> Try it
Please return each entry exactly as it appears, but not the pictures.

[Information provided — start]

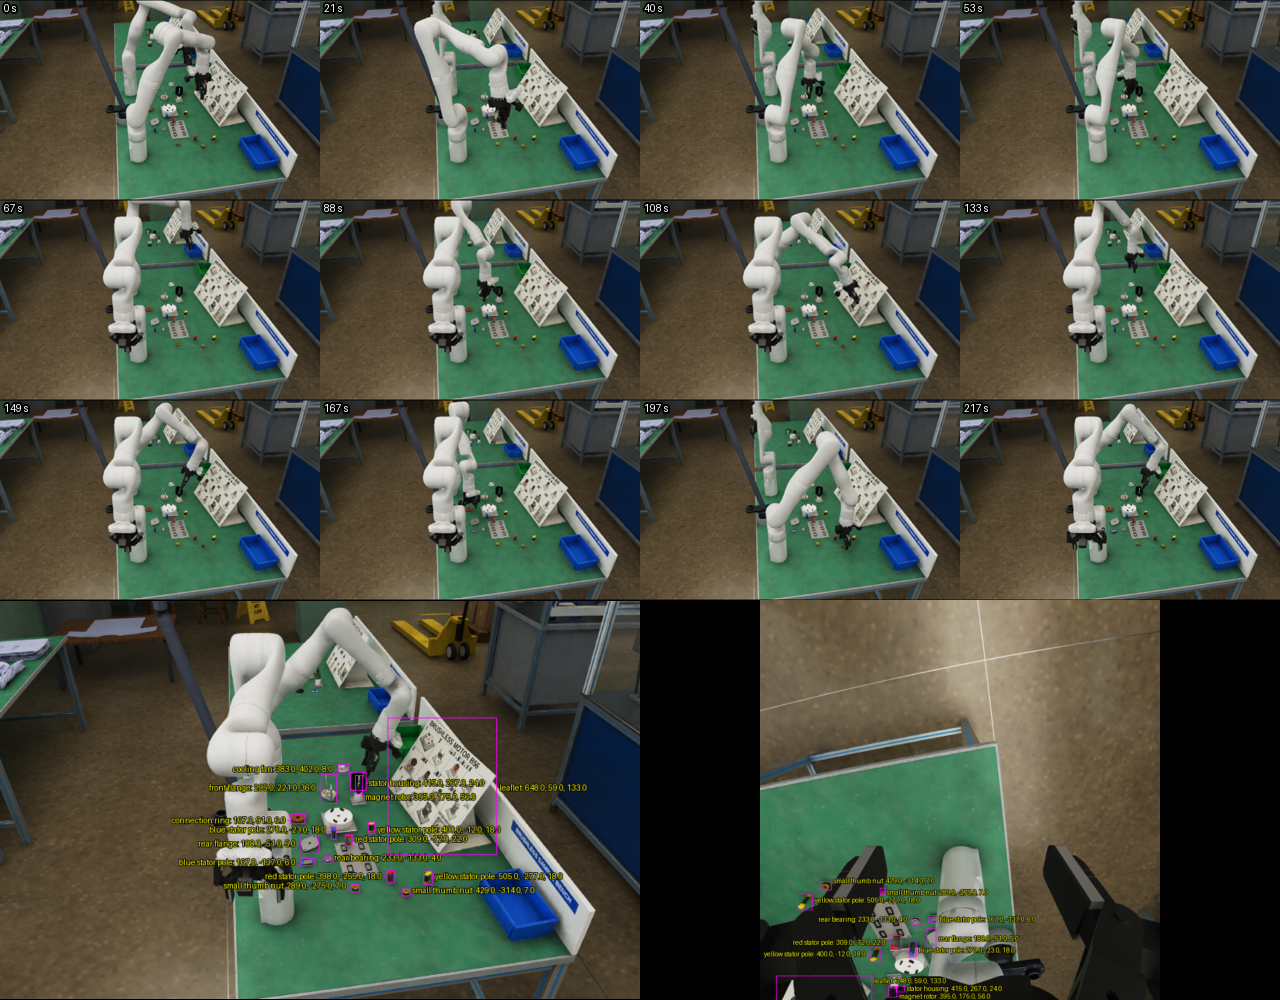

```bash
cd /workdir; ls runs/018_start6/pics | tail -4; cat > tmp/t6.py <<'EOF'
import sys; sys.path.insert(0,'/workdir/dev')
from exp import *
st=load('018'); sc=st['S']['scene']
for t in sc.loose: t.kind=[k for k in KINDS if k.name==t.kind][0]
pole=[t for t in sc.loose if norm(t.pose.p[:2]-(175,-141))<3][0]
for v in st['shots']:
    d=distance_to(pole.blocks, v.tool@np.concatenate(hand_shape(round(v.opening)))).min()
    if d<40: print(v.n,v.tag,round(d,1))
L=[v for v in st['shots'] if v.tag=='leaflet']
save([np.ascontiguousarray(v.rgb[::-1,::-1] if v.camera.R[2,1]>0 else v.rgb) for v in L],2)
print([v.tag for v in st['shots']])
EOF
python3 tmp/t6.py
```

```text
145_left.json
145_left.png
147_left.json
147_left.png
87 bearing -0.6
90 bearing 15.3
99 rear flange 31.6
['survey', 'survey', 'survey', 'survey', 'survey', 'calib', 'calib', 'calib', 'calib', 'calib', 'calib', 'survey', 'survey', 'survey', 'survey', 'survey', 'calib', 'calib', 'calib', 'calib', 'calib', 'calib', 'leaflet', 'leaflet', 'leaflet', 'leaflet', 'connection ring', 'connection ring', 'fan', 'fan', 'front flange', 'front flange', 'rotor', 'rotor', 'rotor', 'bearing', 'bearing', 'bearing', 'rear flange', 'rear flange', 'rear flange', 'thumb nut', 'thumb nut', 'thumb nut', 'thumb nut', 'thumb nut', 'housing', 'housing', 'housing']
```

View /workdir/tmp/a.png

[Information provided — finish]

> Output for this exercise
```bash
cd /workdir; ls runs/018_start6/pics | tail -4; cat > tmp/t6.py <<'EOF'
import sys; sys.path.insert(0,'/workdir/dev')
from exp import *
st=load('018'); sc=st['S']['scene']
for t in sc.loose: t.kind=[k for k in KINDS if k.name==t.kind][0]
pole=[t for t in sc.loose if norm(t.pose.p[:2]-(175,-141))<3][0]
for v in st['shots']:
    d=distance_to(pole.blocks, v.tool@np.concatenate(hand_shape(round(v.opening)))).min()
    if d<40: print(v.n,v.tag,round(d,1))
L=[v for v in st['shots'] if v.tag=='leaflet']
save([np.ascontiguousarray(v.rgb[::-1,::-1] if v.camera.R[2,1]>0 else v.rgb) for v in L],2)
print([v.tag for v in st['shots']])
EOF
python3 tmp/t6.py
```

```text
145_left.json
145_left.png
147_left.json
147_left.png
87 bearing -0.6
90 bearing 15.3
99 rear flange 31.6
['survey', 'survey', 'survey', 'survey', 'survey', 'calib', 'calib', 'calib', 'calib', 'calib', 'calib', 'survey', 'survey', 'survey', 'survey', 'survey', 'calib', 'calib', 'calib', 'calib', 'calib', 'calib', 'leaflet', 'leaflet', 'leaflet', 'leaflet', 'connection ring', 'connection ring', 'fan', 'fan', 'front flange', 'front flange', 'rotor', 'rotor', 'rotor', 'bearing', 'bearing', 'bearing', 'rear flange', 'rear flange', 'rear flange', 'thumb nut', 'thumb nut', 'thumb nut', 'thumb nut', 'thumb nut', 'housing', 'housing', 'housing']
```

View /workdir/tmp/a.png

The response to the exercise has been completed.